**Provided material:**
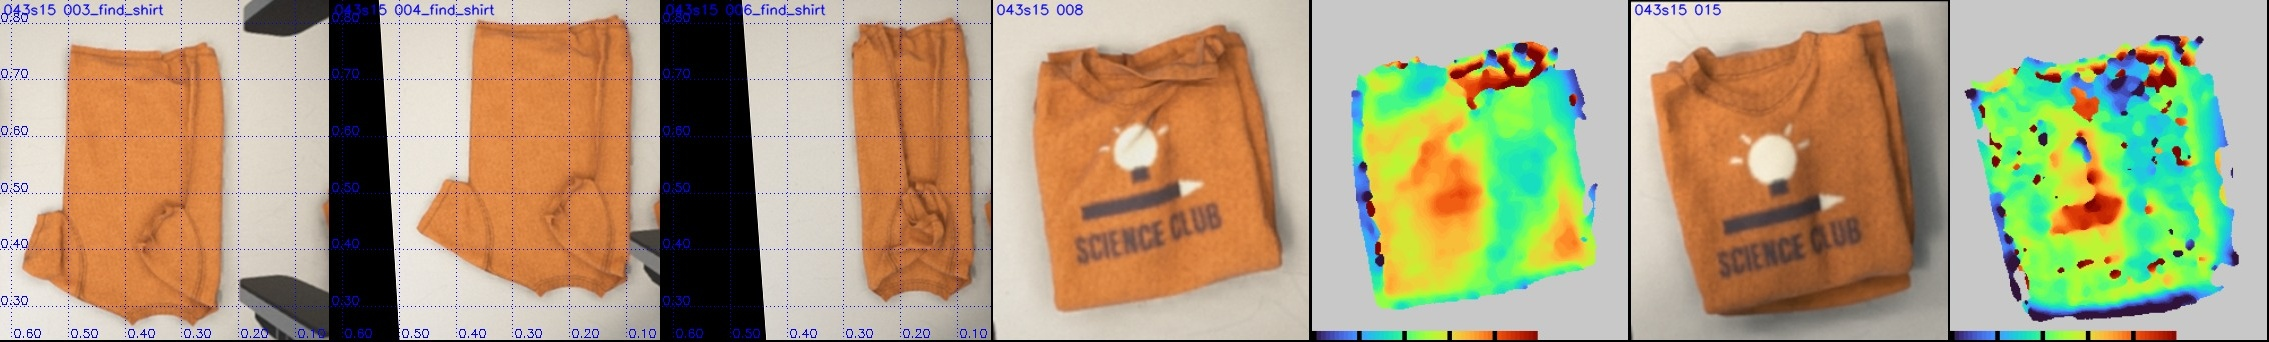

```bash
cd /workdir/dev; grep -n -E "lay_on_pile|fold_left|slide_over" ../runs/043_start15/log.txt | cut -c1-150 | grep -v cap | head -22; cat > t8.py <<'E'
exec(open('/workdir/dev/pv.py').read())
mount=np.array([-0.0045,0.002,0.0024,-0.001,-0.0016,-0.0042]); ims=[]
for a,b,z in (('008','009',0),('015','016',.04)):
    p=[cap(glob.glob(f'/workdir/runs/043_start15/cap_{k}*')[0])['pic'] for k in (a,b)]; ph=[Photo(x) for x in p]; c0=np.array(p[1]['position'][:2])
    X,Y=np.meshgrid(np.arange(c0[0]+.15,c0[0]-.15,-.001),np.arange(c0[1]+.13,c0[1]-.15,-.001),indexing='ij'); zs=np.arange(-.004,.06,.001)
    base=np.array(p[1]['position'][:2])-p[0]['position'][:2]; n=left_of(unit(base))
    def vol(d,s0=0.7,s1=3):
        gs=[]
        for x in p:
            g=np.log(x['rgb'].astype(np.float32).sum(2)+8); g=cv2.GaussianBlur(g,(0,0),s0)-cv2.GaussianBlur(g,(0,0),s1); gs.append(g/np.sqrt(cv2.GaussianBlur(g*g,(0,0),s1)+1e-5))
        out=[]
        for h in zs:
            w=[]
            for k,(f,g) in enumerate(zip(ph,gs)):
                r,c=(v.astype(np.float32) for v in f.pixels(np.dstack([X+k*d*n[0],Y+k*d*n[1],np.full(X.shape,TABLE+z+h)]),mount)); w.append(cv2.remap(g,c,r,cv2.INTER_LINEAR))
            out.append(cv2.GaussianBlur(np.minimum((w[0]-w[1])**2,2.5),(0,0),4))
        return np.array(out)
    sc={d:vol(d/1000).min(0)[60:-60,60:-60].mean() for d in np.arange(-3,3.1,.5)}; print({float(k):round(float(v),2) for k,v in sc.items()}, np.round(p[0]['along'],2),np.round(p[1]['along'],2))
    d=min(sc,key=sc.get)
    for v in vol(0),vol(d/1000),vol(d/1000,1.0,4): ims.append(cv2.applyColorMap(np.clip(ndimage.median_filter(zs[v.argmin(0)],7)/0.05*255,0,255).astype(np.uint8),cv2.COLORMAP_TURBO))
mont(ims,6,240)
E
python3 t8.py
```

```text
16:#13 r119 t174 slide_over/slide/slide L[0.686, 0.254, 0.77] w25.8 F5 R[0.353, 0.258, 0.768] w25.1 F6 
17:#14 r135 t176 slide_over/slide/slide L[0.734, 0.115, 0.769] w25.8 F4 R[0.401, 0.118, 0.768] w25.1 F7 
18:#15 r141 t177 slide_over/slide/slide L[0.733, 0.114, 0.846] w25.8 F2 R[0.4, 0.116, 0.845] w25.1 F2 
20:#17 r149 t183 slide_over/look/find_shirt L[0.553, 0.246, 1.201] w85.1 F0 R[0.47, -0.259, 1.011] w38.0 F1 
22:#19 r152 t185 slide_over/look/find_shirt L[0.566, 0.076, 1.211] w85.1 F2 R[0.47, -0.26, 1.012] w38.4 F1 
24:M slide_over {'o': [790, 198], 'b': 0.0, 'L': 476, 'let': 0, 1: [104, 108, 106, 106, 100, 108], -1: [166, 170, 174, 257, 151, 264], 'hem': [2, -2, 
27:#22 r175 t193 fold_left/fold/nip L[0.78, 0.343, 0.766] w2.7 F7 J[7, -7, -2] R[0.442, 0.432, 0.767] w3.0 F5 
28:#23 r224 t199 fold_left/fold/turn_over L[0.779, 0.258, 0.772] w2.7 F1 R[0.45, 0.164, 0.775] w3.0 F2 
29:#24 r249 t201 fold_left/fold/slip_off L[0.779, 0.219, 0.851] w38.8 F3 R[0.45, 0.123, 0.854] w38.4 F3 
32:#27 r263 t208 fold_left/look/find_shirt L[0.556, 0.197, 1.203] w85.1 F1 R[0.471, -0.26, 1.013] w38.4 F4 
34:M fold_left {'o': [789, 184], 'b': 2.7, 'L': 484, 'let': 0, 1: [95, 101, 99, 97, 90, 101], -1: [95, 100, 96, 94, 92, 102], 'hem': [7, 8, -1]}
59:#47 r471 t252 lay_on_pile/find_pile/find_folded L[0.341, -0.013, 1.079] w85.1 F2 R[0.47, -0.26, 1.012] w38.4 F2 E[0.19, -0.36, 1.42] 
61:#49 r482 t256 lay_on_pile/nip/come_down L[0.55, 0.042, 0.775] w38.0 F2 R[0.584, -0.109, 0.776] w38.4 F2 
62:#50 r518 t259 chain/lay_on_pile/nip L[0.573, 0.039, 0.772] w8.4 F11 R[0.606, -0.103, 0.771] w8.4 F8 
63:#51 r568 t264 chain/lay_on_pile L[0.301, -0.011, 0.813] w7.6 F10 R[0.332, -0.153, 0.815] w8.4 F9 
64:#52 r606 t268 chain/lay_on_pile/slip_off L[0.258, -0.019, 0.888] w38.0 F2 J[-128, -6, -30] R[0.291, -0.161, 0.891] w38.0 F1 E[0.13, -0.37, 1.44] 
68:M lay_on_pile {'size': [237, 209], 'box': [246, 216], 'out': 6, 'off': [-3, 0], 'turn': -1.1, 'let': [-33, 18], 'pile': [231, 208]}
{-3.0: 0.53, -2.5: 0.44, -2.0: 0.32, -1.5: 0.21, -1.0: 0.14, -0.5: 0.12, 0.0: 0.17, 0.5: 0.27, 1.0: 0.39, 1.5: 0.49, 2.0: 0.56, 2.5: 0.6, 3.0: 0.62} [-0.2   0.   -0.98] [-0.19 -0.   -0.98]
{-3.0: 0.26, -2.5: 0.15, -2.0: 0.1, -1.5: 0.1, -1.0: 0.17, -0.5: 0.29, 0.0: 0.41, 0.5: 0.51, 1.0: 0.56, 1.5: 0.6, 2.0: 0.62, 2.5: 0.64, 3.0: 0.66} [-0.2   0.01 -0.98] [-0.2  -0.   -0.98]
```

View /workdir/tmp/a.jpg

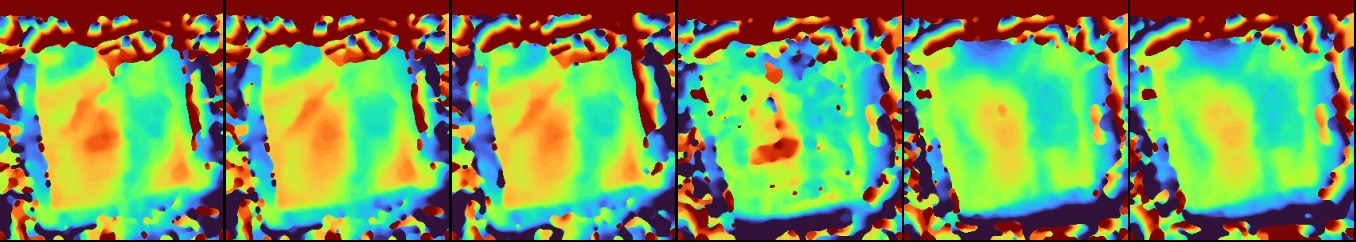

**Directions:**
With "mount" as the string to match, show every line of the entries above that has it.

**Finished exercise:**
mount=np.array([-0.0045,0.002,0.0024,-0.001,-0.0016,-0.0042]); ims=[]
                r,c=(v.astype(np.float32) for v in f.pixels(np.dstack([X+k*d*n[0],Y+k*d*n[1],np.full(X.shape,TABLE+z+h)]),mount)); w.append(cv2.remap(g,c,r,cv2.INTER_LINEAR))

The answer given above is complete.